Whenever we get ready to go intonation boot camp we pray that god would give us "advanced words" for that event and he's always there to do so. Now I don't to go too far here lest it turn into some kind of superstition but I realize today that we've seen something similar with soma in that we often see our first experience of a trip to be somehow a pre-taste of the trip in general, or at least a vivid picture that tells us were walking with god. At first I thought this trip lacked such an event but in hindsight I'm not so sure. The first meta-experience of e trip was how rushed I was trying to get out the door. I just couldn't seem to get things wrapped up. That sense of work-pressure was in fact a constant struggle for me in this trip and took me out most of Saturday as I was too focused on ND and barely felt like I was in gods will at all - I was clearly working and not walking. But the first real "experience" came when we stopped by County Cousins for dinner. I've come to really enjoy this place on i5 but when we arrived we were shuttled off into the lounge where our waitress, while nice enough in her fashion, was a kind of dirty old lady making constant lewd jokes. On the one hand you try to laugh it off but it was not the kind of holy spirit encounter I would have liked...or was it?

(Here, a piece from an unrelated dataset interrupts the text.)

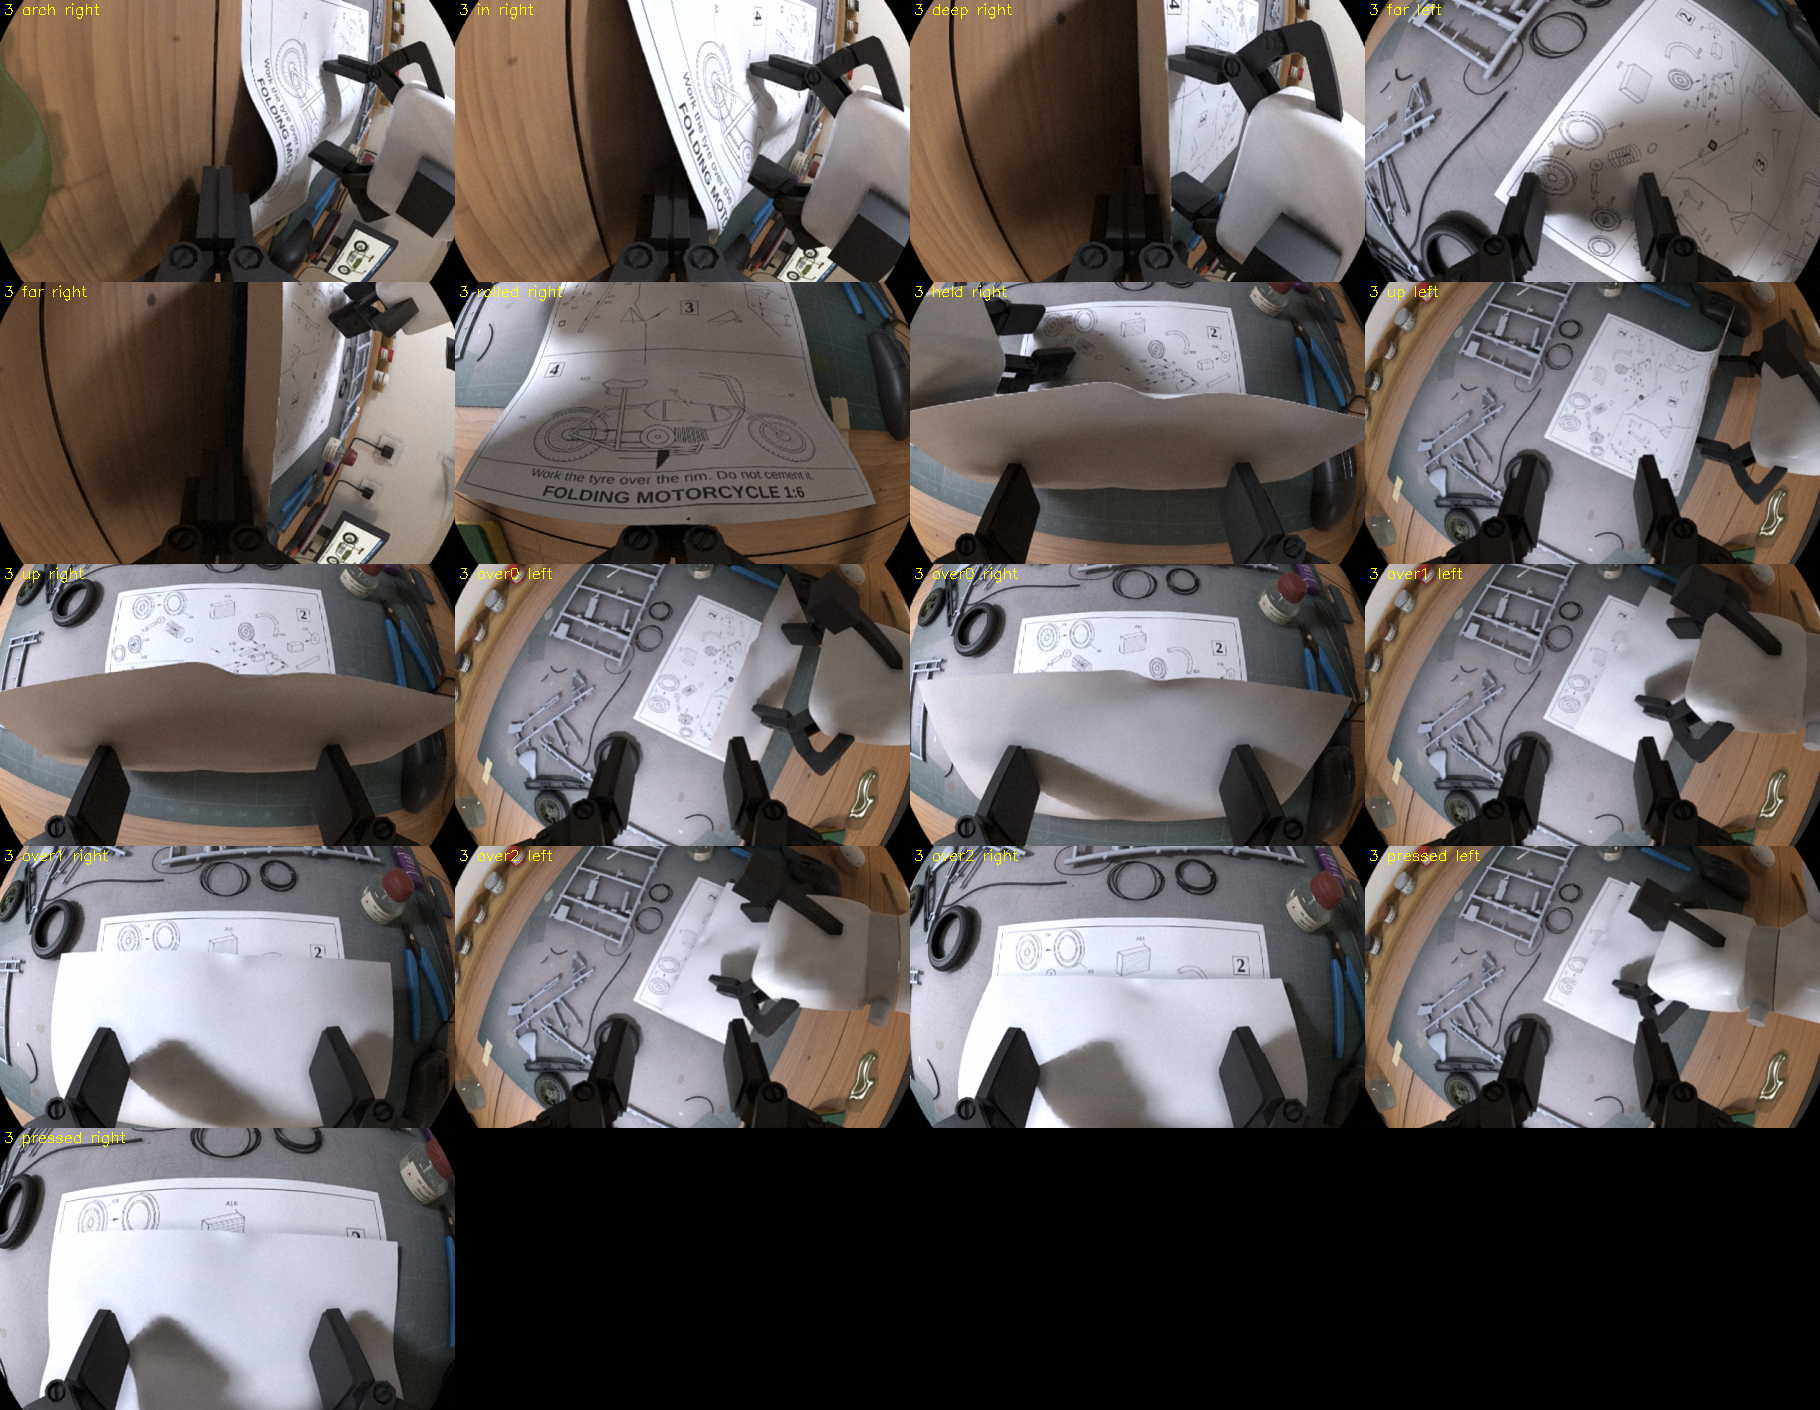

I've observed before that I don't feel like the gamer community is hostile to god, they just don't know him and in a sense they don't know any better. I think this waitress was like that. She wasn't evil in any sense that I saw, just worldy - in fact very much like the kind of person Jesus got grief for hanging out with. And in that way she was like a focused in-your-face picture of what we s at PAX all weekend. People whose hope rests often in distraction and something like grave humor - you might as well laugh lest we cry our eyes out.
It made for a couple of days that felt thirsty but I was IN it all, as opposed to being separate, maybe to help me remember what that feeling is like. I wasn't feeling oppressed or opposed or anything like that, just dry. Vaguely missing something though I didn't know what.
Perhaps god was showing my something this weekend that I almost missed entirely.
Then again, maybe not...still need to chew on it.